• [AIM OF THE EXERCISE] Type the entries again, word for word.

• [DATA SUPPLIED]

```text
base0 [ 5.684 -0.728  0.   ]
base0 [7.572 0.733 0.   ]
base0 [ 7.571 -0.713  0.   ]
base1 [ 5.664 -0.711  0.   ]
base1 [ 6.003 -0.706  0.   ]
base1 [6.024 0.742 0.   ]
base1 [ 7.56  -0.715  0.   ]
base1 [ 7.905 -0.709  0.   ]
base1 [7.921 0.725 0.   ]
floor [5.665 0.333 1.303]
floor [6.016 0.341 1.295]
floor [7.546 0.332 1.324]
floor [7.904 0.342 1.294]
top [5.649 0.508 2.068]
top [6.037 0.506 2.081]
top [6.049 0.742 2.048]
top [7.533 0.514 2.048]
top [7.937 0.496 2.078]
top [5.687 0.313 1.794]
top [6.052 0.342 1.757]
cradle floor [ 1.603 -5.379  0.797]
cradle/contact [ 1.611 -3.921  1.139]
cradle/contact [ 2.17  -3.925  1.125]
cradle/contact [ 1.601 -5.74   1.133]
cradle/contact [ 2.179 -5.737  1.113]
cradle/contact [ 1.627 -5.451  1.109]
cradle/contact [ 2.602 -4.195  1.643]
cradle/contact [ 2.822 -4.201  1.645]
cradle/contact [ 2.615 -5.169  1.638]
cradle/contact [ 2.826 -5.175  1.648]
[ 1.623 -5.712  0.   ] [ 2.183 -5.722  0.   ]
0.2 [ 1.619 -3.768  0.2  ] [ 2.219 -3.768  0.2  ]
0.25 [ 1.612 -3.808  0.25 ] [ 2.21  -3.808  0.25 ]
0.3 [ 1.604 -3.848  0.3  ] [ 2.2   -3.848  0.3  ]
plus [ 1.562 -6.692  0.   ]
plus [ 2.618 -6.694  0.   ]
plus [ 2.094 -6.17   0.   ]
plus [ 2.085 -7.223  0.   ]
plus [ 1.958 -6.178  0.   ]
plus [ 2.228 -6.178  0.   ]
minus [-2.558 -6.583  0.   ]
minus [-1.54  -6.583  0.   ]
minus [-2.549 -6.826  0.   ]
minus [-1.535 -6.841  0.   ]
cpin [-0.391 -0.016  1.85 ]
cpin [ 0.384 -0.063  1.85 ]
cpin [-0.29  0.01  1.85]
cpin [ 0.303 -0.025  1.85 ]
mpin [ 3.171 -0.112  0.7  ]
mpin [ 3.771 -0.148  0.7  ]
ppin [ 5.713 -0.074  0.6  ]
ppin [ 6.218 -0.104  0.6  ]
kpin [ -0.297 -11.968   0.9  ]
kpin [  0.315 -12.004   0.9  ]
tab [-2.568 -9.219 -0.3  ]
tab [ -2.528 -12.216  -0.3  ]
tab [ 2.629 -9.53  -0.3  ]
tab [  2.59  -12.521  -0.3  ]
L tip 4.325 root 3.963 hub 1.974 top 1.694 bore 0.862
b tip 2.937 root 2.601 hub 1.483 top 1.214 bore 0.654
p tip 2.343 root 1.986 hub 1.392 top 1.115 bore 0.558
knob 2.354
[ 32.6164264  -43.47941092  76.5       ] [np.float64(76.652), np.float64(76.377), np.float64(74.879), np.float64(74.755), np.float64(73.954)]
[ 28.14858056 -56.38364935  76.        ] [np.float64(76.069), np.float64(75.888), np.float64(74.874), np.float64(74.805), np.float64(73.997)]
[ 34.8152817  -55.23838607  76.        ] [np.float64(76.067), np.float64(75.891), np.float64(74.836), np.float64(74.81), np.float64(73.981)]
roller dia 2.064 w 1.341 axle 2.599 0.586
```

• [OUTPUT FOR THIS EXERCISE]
```text
base0 [ 5.684 -0.728  0.   ]
base0 [7.572 0.733 0.   ]
base0 [ 7.571 -0.713  0.   ]
base1 [ 5.664 -0.711  0.   ]
base1 [ 6.003 -0.706  0.   ]
base1 [6.024 0.742 0.   ]
base1 [ 7.56  -0.715  0.   ]
base1 [ 7.905 -0.709  0.   ]
base1 [7.921 0.725 0.   ]
floor [5.665 0.333 1.303]
floor [6.016 0.341 1.295]
floor [7.546 0.332 1.324]
floor [7.904 0.342 1.294]
top [5.649 0.508 2.068]
top [6.037 0.506 2.081]
top [6.049 0.742 2.048]
top [7.533 0.514 2.048]
top [7.937 0.496 2.078]
top [5.687 0.313 1.794]
top [6.052 0.342 1.757]
cradle floor [ 1.603 -5.379  0.797]
cradle/contact [ 1.611 -3.921  1.139]
cradle/contact [ 2.17  -3.925  1.125]
cradle/contact [ 1.601 -5.74   1.133]
cradle/contact [ 2.179 -5.737  1.113]
cradle/contact [ 1.627 -5.451  1.109]
cradle/contact [ 2.602 -4.195  1.643]
cradle/contact [ 2.822 -4.201  1.645]
cradle/contact [ 2.615 -5.169  1.638]
cradle/contact [ 2.826 -5.175  1.648]
[ 1.623 -5.712  0.   ] [ 2.183 -5.722  0.   ]
0.2 [ 1.619 -3.768  0.2  ] [ 2.219 -3.768  0.2  ]
0.25 [ 1.612 -3.808  0.25 ] [ 2.21  -3.808  0.25 ]
0.3 [ 1.604 -3.848  0.3  ] [ 2.2   -3.848  0.3  ]
plus [ 1.562 -6.692  0.   ]
plus [ 2.618 -6.694  0.   ]
plus [ 2.094 -6.17   0.   ]
plus [ 2.085 -7.223  0.   ]
plus [ 1.958 -6.178  0.   ]
plus [ 2.228 -6.178  0.   ]
minus [-2.558 -6.583  0.   ]
minus [-1.54  -6.583  0.   ]
minus [-2.549 -6.826  0.   ]
minus [-1.535 -6.841  0.   ]
cpin [-0.391 -0.016  1.85 ]
cpin [ 0.384 -0.063  1.85 ]
cpin [-0.29  0.01  1.85]
cpin [ 0.303 -0.025  1.85 ]
mpin [ 3.171 -0.112  0.7  ]
mpin [ 3.771 -0.148  0.7  ]
ppin [ 5.713 -0.074  0.6  ]
ppin [ 6.218 -0.104  0.6  ]
kpin [ -0.297 -11.968   0.9  ]
kpin [  0.315 -12.004   0.9  ]
tab [-2.568 -9.219 -0.3  ]
tab [ -2.528 -12.216  -0.3  ]
tab [ 2.629 -9.53  -0.3  ]
tab [  2.59  -12.521  -0.3  ]
L tip 4.325 root 3.963 hub 1.974 top 1.694 bore 0.862
b tip 2.937 root 2.601 hub 1.483 top 1.214 bore 0.654
p tip 2.343 root 1.986 hub 1.392 top 1.115 bore 0.558
knob 2.354
[ 32.6164264  -43.47941092  76.5       ] [np.float64(76.652), np.float64(76.377), np.float64(74.879), np.float64(74.755), np.float64(73.954)]
[ 28.14858056 -56.38364935  76.        ] [np.float64(76.069), np.float64(75.888), np.float64(74.874), np.float64(74.805), np.float64(73.997)]
[ 34.8152817  -55.23838607  76.        ] [np.float64(76.067), np.float64(75.891), np.float64(74.836), np.float64(74.81), np.float64(73.981)]
roller dia 2.064 w 1.341 axle 2.599 0.586
```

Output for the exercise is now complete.